3) Also -0.5 is missing here. This is quite critical in the test phase. when testing with the notebook, I couldn't get similar return seen at training, and this was the main cause

                preprocessed_obs[k] = preprocessed_obs[k] / 255.0 - 0.5

in

 preprocessed_obs[k] = torch.as_tensor(v[np.newaxis], dtype=torch.float32, device=fabric.device)
            if k in cfg.algo.cnn_keys.encoder:
                preprocessed_obs[k] = preprocessed_obs[k] / 255.0 
        mask = {k: v for k, v in preprocessed_obs.items() if k.startswith("mask")}

4) shouldn't below fixes should be made to align buffers' timeline? I'm a bit confused in this though. I think -1 for actions is correct,

            # actions actually played by the agent
            actions = torch.tensor(
                rb_initial["actions"][-imagination_steps + i - 1], # (anthony) subtract 1
                device=fabric.device,
                dtype=torch.float32,
            )[None]

I think the original -imagination_steps + i is correct with -1 for actions, but instead I got desired trajectory with -imagination_steps + i + 1... confusing

        # reconstruct the observations from the latent states used when interacting with the environment
        played_latent_states = torch.cat(
            (
                torch.tensor(rb_initial["stochastic_state"][-imagination_steps + i + 1], device=fabric.device), # (anthony) add 1
                torch.tensor(rb_initial["recurrent_state"][-imagination_steps + i + 1], device=fabric.device), # (anthony) add 1
            ),
            -1,
        )
anthony0727 commented 1 month ago

With the changes above, now I got the desired performance & results!

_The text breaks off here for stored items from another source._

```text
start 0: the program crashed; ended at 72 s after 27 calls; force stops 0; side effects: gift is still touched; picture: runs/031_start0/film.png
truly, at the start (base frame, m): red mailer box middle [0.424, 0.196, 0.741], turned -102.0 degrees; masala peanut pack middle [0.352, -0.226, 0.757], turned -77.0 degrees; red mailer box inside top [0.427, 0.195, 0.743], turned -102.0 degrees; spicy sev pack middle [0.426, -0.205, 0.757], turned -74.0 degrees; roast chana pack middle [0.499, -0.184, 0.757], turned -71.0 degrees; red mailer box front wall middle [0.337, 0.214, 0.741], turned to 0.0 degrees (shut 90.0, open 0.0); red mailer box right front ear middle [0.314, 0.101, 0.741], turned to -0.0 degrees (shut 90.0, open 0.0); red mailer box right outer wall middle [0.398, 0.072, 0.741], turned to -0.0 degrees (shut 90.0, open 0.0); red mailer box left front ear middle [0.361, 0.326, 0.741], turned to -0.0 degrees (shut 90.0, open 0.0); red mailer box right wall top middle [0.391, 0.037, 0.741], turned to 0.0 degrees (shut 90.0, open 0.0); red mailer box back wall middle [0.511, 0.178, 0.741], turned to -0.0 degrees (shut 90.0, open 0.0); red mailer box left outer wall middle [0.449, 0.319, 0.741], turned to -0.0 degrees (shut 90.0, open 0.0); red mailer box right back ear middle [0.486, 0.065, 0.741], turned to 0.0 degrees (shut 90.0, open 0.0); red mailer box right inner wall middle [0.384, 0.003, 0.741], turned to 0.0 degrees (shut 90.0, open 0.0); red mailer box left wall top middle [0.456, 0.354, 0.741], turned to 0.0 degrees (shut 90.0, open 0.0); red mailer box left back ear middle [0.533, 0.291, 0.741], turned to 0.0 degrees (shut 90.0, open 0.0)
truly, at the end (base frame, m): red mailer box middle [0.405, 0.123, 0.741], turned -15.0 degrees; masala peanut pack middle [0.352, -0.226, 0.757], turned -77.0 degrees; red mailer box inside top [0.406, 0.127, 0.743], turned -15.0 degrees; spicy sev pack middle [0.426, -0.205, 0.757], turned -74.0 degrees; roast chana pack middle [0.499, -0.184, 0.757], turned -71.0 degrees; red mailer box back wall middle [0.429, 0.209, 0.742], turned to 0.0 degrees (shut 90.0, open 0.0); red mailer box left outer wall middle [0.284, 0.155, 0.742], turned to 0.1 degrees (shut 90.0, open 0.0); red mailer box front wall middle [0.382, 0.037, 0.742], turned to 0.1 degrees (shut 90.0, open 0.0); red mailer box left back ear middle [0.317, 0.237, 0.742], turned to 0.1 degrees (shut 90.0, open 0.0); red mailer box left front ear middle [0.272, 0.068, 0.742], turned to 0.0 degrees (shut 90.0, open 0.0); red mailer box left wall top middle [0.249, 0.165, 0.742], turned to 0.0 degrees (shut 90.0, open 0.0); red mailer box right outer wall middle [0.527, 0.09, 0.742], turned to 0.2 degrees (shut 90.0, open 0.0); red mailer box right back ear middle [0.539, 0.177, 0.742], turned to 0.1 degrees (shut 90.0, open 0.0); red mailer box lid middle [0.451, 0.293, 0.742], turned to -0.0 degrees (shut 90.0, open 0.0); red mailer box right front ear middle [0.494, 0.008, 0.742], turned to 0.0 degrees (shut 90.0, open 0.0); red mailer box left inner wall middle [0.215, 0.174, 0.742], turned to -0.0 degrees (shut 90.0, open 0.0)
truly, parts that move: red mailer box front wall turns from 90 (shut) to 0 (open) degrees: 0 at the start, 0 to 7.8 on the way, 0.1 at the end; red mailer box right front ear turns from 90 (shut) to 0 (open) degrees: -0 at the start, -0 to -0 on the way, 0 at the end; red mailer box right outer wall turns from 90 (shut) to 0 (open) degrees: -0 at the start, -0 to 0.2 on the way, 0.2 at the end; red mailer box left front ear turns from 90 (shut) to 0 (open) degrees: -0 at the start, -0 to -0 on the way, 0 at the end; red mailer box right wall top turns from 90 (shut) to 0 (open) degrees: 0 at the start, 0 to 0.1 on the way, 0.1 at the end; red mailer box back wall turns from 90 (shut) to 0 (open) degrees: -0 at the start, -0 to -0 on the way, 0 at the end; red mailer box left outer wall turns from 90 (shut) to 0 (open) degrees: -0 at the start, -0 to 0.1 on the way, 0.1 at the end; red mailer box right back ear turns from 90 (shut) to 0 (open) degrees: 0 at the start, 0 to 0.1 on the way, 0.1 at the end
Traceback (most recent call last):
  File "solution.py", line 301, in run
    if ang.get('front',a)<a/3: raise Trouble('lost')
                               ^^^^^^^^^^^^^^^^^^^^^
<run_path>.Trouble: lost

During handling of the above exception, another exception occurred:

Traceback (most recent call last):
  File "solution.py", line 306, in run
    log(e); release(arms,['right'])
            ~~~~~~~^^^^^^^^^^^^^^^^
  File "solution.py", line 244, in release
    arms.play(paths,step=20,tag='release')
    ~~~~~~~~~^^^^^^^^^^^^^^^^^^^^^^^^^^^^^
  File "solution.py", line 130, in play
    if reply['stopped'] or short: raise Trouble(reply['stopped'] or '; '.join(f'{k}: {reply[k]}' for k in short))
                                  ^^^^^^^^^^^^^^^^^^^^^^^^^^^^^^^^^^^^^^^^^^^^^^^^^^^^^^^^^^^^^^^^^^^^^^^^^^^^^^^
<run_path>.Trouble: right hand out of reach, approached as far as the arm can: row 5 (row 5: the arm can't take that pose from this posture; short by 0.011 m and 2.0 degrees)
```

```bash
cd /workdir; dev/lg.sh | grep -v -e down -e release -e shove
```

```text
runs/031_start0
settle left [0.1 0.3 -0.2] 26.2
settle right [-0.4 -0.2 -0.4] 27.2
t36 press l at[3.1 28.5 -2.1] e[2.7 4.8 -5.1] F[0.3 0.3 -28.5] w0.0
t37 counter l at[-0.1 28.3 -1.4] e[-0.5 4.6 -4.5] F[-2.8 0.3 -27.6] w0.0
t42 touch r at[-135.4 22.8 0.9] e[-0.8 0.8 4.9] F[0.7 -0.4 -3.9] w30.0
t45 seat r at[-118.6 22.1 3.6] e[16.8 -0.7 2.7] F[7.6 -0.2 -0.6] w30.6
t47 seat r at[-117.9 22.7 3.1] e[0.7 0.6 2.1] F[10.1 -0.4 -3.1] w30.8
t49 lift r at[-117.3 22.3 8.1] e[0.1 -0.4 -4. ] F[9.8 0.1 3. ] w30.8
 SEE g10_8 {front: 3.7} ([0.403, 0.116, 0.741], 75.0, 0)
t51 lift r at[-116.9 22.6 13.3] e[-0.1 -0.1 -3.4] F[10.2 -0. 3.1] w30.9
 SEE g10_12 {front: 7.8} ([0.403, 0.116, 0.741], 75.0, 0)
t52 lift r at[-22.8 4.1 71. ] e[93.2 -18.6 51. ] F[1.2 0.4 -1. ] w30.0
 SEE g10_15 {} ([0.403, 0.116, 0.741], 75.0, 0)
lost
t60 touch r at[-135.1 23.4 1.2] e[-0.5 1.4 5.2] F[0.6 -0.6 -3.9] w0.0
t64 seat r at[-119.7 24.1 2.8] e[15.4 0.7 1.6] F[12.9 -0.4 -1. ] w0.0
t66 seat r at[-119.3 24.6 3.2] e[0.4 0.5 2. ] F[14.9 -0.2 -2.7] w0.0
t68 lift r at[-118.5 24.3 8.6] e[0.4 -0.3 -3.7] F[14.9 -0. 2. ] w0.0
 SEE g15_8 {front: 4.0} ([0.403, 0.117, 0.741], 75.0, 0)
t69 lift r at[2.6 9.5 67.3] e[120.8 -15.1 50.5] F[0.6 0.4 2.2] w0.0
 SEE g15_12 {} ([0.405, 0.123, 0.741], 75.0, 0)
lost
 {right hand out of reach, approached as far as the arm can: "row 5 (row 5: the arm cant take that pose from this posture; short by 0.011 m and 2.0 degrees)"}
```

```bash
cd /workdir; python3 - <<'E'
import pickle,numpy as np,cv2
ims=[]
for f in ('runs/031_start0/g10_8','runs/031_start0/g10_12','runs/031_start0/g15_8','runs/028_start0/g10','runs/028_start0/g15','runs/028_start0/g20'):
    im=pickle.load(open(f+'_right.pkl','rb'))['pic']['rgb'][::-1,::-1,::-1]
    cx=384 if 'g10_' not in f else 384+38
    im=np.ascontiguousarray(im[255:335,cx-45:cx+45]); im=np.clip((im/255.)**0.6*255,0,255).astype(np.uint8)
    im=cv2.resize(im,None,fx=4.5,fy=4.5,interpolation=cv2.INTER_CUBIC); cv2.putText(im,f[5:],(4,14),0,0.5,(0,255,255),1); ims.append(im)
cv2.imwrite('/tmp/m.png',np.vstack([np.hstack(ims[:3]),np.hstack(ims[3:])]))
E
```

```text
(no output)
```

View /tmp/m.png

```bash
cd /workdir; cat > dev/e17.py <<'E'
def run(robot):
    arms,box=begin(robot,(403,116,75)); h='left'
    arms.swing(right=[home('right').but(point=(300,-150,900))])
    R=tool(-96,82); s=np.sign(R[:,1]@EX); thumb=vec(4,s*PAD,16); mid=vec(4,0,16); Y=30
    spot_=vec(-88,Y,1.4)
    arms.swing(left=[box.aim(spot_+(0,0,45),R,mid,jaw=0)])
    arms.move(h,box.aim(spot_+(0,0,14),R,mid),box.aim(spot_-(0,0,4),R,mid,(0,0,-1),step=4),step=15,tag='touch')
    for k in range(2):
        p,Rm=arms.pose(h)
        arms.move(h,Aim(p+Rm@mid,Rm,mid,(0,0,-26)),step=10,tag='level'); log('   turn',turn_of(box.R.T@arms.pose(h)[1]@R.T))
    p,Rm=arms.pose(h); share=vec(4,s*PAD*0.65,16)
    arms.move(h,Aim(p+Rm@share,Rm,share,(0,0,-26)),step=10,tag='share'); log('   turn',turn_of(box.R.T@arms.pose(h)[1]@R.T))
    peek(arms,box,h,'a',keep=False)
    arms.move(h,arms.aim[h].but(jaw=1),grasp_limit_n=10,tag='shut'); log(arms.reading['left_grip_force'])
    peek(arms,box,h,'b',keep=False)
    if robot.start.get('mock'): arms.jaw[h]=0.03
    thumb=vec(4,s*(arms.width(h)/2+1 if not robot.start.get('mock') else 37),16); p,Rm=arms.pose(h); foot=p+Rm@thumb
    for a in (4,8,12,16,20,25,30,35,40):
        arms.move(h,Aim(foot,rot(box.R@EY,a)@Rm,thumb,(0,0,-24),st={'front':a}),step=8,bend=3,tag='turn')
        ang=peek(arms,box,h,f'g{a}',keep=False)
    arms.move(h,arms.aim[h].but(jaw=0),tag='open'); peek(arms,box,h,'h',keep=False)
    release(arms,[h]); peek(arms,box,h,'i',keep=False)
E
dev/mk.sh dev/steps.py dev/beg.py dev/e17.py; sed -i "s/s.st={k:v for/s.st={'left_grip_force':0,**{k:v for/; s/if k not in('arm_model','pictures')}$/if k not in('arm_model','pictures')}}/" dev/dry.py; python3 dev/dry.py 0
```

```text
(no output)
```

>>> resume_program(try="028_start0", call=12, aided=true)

michele-milesi commented 1 month ago

Hi @anthony0727,

  1. The player has the stochastic state that is flattened, as you can see here: https://github.com/Eclectic-Sheep/sheeprl/blob/40035066a55b76fd9f9dc4d92ee5a749e079e6b1/sheeprl/algos/dreamer_v3/agent.py#L655 or https://github.com/Eclectic-Sheep/sheeprl/blob/40035066a55b76fd9f9dc4d92ee5a749e079e6b1/sheeprl/algos/dreamer_v3/agent.py#L686
  2. You are right, the reconstructed observation should be incremented by 0.5
  3. Same as 2., we modified Dreamer and these two modifications escaped us.
  4. +1 is correct because there is a mismatch between actions and latent states (due to the inclusion of the initial latent state in the buffer). The problem with +1 is that the last action is the one in position 0.

I will fix these problems as soon as possible, thanks for reporting these.

EDIT:

  1. As it stands, latent states at index i are generated by the observation at index i-1 and are used to generate the action at index i-1. This is because the initial latent state is buffered. I will modify it because it only creates confusion.
belerico commented 1 month ago

@anthony0727 @michele-milesi thank you both! Effectively we save the stochastic and recurrent state that refers to the previous action instead of the one that has been generated

michele-milesi commented 1 month ago

Hi @anthony0727, we created a branch for fixing this issue, can you check if it works? (https://github.com/Eclectic-Sheep/sheeprl/tree/fix/dv3-imagination-notebook)

Thanks

anthony0727 commented 1 month ago

I'll soon look into it & new dv3 after my deadline thing!!